Поэтому серьезнейшим вопросом во всем этом деле было то, какое участие в печальном происшествии принимало само персидское правительство? Старый муджтехид, вышедший в Россию из Тавриза, утверждал, что злодейство совершено с умыслом, с целью показать народу, что персидское правительство вовсе не так боится русских, как думают. Можно было также допустить, что шаху, по крайней мере, небезызвестны были приготовления к восстанию, но что цель возмущения состояла вовсе не в истреблении русского посольства; шах не хотел только мешать народу убить Якуба, смерть которого была ему желательна, а потом, когда разъяренная чернь добралась и до русских, он оказался уже бессилен остановить мятежников.
Никаких серьезных оснований даже к последним заключениям, однако, не оказалось, и до войны, которая была бы в противном случае неизбежна, дело не дошло. Все ограничилось приездом принца Хосров-Мирзы в Петербург, где он от лица шаха просил императора предать вечному забвению роковые события 30 января.
Известие о смерти Грибоедова пришло в Петербург 4 марта, то есть, по странному стечению обстоятельств, в тот самый день, когда, за год перед тем, он прибыл в Петербург с известием о Туркменчайском мире. Император Николай Павлович с глубоким чувством сожаления узнал о преждевременной бедственной кончине своего министра в Персии. Он принял живейшее участие в его осиротевшей семье, лишившейся всего достояния, так как наличные деньги и банковские билеты, принадлежавшие Грибоедову, на сумму около шестидесяти тысяч рублей, были разграблены персиянами. В вознаграждение заслуг Грибоедова он пожаловал вдове и матери покойного по тридцать тысяч рублей единовременно и по пяти тысяч рублей ассигнациями пенсии. Впоследствии, по ходатайству князя Воронцова, пенсия вдове Грибоедова была увеличена еще на две тысячи рублей ассигнациями.

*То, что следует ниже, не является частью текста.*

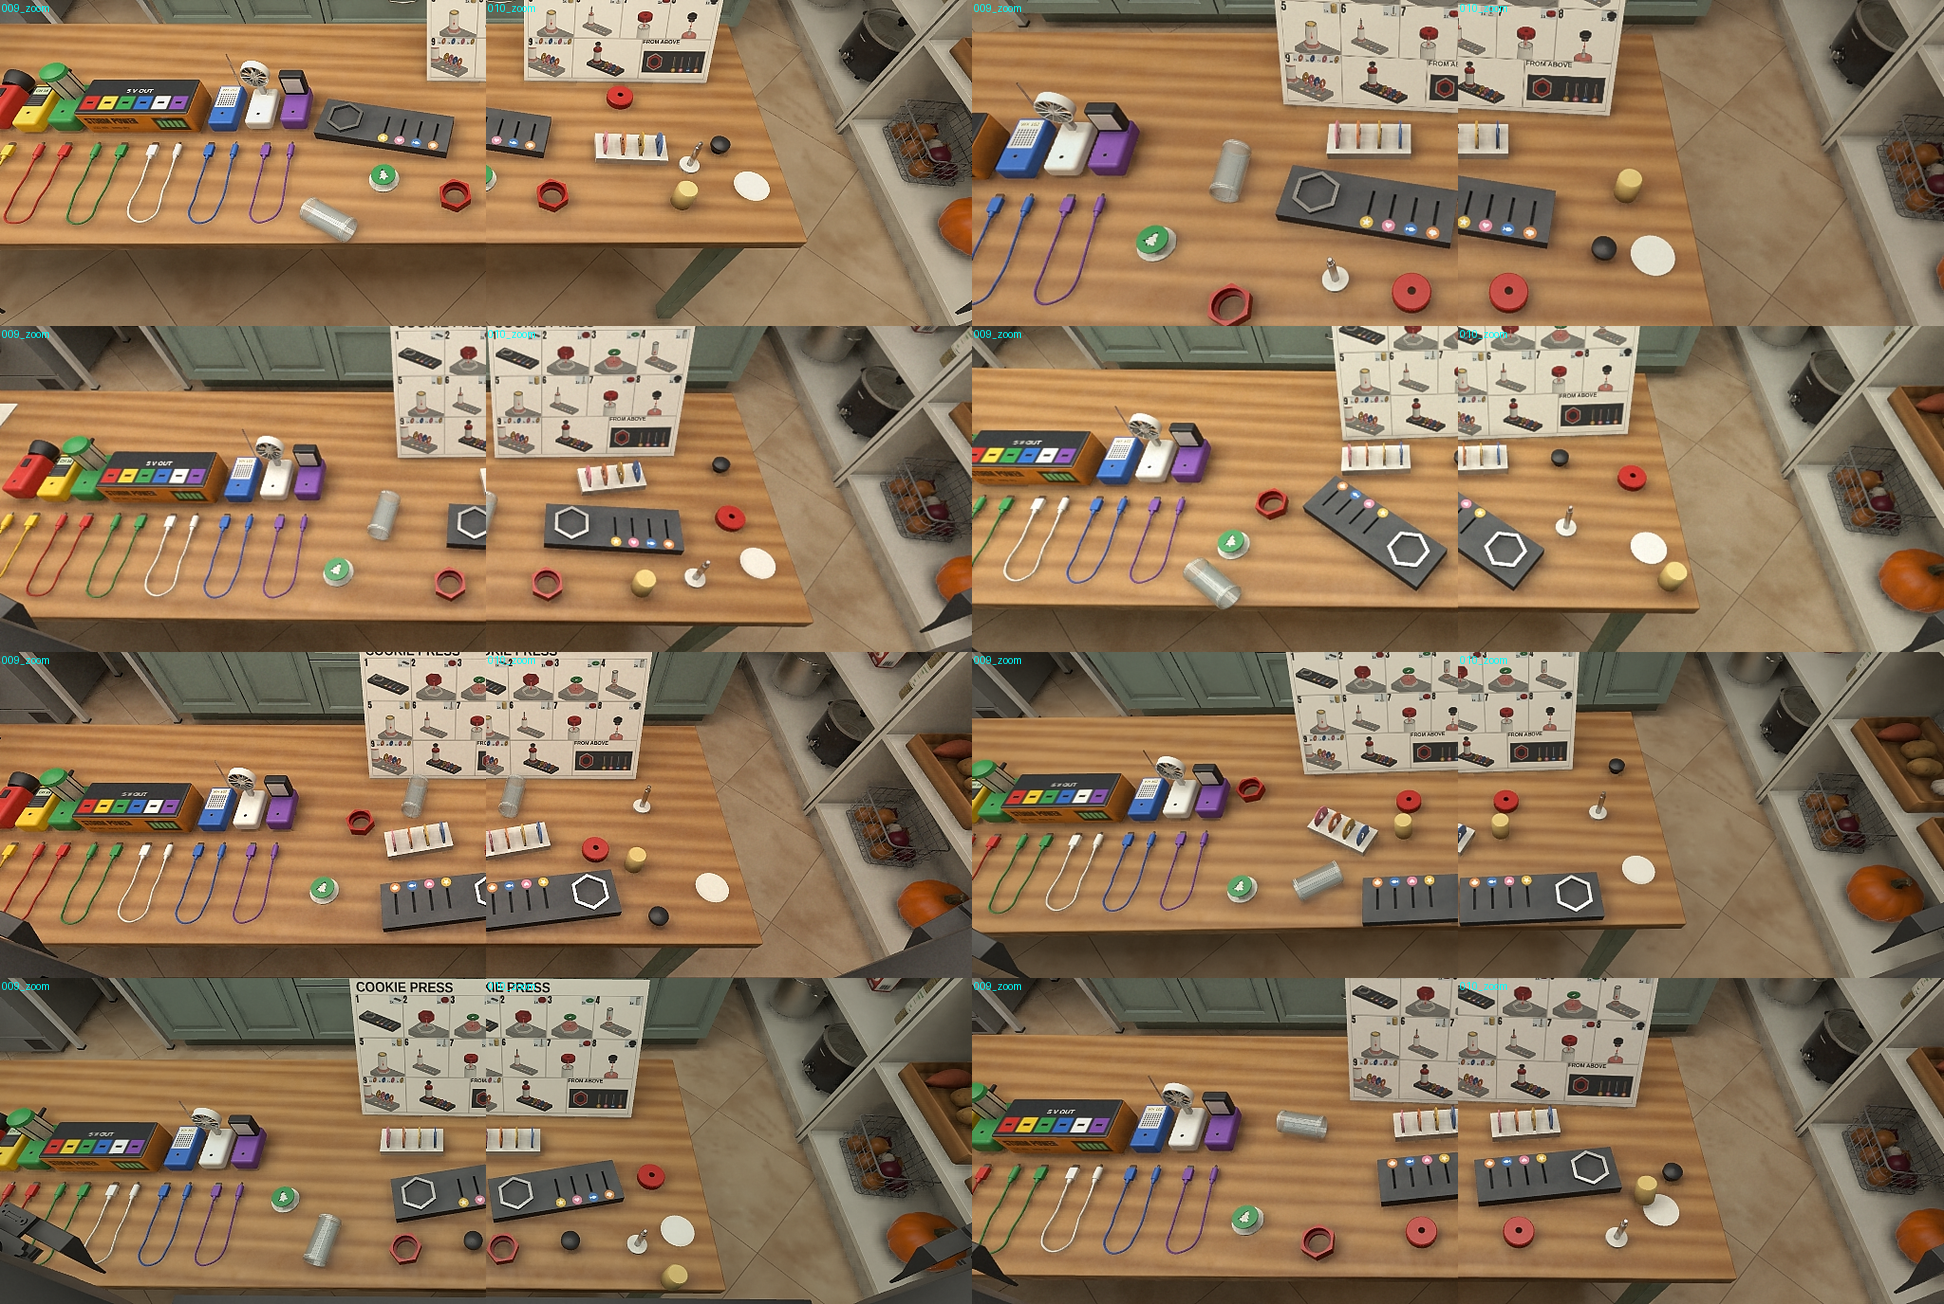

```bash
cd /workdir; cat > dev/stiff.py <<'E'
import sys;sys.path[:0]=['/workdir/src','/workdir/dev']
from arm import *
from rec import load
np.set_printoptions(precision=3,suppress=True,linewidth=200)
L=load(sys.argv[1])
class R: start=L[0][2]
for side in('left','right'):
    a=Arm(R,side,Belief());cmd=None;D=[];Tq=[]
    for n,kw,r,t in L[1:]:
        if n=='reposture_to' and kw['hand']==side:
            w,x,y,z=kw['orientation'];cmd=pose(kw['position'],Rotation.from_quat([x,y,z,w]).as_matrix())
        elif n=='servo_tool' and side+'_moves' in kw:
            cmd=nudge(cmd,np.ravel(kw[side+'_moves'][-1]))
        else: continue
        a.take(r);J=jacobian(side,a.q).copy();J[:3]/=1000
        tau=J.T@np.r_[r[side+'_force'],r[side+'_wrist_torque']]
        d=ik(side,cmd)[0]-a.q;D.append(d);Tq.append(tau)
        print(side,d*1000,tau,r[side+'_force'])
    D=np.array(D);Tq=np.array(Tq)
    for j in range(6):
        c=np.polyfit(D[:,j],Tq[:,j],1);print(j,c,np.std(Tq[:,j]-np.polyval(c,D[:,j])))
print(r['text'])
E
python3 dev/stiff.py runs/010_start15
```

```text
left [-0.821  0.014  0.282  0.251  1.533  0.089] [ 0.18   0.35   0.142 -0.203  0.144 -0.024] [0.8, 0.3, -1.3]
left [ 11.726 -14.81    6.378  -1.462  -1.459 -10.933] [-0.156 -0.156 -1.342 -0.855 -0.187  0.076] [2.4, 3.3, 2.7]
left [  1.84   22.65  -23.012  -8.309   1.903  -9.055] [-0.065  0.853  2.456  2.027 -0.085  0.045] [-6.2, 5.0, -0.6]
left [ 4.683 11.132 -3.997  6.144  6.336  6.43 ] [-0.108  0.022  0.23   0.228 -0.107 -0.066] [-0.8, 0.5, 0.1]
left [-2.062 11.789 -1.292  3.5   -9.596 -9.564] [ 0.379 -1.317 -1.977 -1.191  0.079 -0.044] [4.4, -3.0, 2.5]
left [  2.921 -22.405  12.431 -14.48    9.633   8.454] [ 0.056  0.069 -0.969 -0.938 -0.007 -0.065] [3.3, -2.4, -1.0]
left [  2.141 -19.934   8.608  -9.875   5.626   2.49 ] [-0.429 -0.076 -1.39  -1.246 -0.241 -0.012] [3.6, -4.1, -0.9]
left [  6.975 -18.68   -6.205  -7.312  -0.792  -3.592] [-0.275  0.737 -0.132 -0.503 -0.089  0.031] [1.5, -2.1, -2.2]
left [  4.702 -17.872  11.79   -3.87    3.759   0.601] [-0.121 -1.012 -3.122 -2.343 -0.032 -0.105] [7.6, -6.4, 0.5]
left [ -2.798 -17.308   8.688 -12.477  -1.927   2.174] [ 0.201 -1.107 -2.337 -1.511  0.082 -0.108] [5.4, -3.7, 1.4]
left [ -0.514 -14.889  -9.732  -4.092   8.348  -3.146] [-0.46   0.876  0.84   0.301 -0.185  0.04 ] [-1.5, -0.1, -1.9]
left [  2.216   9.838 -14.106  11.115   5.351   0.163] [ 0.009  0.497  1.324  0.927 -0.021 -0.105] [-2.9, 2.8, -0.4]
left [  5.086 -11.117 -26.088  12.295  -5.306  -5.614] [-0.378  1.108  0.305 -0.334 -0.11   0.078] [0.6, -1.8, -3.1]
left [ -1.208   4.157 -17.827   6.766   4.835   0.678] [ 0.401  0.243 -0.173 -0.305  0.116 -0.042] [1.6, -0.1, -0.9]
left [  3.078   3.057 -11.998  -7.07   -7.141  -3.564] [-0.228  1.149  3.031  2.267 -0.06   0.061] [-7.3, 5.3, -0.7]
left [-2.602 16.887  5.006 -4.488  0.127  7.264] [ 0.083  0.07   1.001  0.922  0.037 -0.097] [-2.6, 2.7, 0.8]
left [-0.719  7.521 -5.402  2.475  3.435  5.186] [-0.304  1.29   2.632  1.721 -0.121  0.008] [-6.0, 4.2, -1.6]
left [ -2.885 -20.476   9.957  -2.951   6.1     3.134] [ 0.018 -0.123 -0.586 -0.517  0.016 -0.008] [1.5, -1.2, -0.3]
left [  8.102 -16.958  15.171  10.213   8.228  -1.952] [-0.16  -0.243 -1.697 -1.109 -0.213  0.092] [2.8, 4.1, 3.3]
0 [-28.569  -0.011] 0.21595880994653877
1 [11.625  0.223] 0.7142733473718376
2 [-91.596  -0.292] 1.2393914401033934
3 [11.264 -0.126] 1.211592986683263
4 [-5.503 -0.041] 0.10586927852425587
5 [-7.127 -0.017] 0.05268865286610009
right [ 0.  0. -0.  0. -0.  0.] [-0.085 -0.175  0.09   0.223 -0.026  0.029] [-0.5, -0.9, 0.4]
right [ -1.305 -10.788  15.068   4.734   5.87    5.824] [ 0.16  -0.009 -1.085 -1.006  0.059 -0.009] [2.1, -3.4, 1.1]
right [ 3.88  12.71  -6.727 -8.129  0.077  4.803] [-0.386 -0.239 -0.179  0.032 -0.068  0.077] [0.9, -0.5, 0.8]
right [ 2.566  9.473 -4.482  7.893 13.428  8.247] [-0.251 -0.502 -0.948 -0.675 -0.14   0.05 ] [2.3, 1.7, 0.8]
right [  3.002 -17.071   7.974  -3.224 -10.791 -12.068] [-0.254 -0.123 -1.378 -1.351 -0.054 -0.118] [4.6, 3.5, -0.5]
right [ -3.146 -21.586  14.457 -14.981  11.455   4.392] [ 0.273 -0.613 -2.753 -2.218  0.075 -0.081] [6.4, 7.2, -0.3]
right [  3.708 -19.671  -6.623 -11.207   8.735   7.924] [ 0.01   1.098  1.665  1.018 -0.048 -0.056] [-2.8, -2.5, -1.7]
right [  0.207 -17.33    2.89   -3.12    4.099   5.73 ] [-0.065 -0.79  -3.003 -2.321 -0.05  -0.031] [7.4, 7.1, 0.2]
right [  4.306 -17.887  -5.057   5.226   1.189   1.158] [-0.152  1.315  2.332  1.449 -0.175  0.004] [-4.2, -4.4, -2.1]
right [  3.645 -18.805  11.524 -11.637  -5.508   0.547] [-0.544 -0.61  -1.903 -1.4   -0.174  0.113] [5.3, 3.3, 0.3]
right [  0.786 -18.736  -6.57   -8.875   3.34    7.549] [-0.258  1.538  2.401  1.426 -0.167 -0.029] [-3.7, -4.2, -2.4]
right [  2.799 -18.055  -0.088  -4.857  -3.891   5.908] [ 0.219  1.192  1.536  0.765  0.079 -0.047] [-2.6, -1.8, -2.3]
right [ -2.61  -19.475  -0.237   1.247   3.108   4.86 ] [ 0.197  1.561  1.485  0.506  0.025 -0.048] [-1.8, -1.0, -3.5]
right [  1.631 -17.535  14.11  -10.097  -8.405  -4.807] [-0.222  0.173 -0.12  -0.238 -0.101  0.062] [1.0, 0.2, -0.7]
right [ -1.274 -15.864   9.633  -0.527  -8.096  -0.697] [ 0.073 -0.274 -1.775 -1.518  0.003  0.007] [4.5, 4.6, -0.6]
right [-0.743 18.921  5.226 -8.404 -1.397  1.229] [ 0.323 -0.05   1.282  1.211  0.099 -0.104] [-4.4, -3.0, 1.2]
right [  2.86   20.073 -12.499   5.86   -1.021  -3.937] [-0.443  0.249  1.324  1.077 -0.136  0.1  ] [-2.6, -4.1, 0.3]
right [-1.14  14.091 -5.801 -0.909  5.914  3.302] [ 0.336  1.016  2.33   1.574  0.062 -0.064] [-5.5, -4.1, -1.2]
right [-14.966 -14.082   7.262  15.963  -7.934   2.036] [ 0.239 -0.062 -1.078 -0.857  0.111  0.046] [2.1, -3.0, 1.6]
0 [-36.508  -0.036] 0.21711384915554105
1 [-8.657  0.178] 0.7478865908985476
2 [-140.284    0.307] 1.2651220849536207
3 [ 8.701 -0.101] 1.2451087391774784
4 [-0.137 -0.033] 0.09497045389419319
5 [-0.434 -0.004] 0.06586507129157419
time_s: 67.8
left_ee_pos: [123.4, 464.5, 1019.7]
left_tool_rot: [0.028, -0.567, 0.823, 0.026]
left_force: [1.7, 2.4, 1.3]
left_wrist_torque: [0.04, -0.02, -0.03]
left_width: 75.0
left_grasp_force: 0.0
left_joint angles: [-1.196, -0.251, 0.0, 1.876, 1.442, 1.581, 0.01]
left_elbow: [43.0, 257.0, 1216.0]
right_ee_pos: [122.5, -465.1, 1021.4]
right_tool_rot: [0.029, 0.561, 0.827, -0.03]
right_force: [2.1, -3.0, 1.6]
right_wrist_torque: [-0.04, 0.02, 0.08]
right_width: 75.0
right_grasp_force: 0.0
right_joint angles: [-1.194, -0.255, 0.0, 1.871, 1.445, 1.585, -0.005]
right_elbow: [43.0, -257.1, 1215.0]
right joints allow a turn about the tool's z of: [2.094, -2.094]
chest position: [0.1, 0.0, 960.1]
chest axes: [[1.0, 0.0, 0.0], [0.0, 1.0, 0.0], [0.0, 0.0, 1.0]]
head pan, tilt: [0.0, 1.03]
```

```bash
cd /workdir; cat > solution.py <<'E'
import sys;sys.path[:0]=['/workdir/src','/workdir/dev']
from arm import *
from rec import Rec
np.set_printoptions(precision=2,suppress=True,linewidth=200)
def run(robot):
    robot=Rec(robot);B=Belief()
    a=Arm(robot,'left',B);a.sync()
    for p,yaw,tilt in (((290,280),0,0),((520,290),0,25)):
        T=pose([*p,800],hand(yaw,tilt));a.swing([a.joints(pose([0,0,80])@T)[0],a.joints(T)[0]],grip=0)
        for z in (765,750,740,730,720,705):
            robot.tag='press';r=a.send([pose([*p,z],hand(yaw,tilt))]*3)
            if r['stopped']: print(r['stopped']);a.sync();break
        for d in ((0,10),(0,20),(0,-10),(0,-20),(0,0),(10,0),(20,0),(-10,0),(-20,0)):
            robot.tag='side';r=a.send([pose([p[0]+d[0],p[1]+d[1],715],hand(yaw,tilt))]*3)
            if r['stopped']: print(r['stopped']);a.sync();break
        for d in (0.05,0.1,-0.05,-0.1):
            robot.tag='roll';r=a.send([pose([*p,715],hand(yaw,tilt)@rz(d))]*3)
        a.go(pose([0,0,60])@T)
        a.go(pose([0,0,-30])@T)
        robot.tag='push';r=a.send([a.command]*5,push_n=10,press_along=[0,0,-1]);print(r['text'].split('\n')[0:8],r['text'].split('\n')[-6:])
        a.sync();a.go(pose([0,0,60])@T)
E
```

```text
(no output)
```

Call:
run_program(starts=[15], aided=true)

Останки Грибоедова долгое время оставались в Тегеране, и только спустя три месяца были вывезены оттуда шестнадцатилетней вдовой его, которая свято исполнила желание мужа, сказавшего ей однажды, в минуты мрачного предчувствия: «Не оставляй костей моих в Персии и похорони меня в Тифлисе, в церкви Святого Давида».
Печальная церемония перенесения праха Грибоедова из Персии в русские пределы совершилась 1 мая 1829 года. Когда тело его, переправленное через Аракс, вступило на родную землю, его встретили батальон Тифлисского пехотного полка с двумя орудиями, масса народа, духовенство и все военные и гражданские власти Нахичеванской области. Особая комиссия немедленно приступила к вскрытию гроба. По словам Амбургера, тело покойного уже не имело и признаков прежнего вида; по-видимому, оно было ужасно изрублено и избито камнями; к тому же оно предалось уже сильному тлению. Гроб заколотили снова и залили нефтью. Отслужена была торжественная панихида, и при возглашении вечной памяти «убиенному болярину Александру» гроб был поставлен на особые дроги, под великолепный балдахин, нарочно заказанный для этого случая генералом Мерлини. Батальон тифлисцев отдал покойному воинскую честь, – и тихо и величественно началось траурное шествие при звуках похоронного марша.
Никогда еще окрестным магометанам не приводилось видеть подобные пышные похороны. Черные дроги, везомые шестью лошадьми, укутанными с головы до ног черными попонами, люди в необычайных траурных мантиях и шляпах, ведущие лошадей под уздцы, длинный ряд факельщиков по обе стороны гроба, роскошно убранный балдахин, войско, идущее с опущенным долу оружием, рыдающие звуки музыки – все это производило сильнейшее впечатление. Кроме русского священника на встречу покойного вышло все армянское духовенство, с епископом во главе, и это придало еще более величия печальному шествию. Так процессия достигла Алинджа-чая.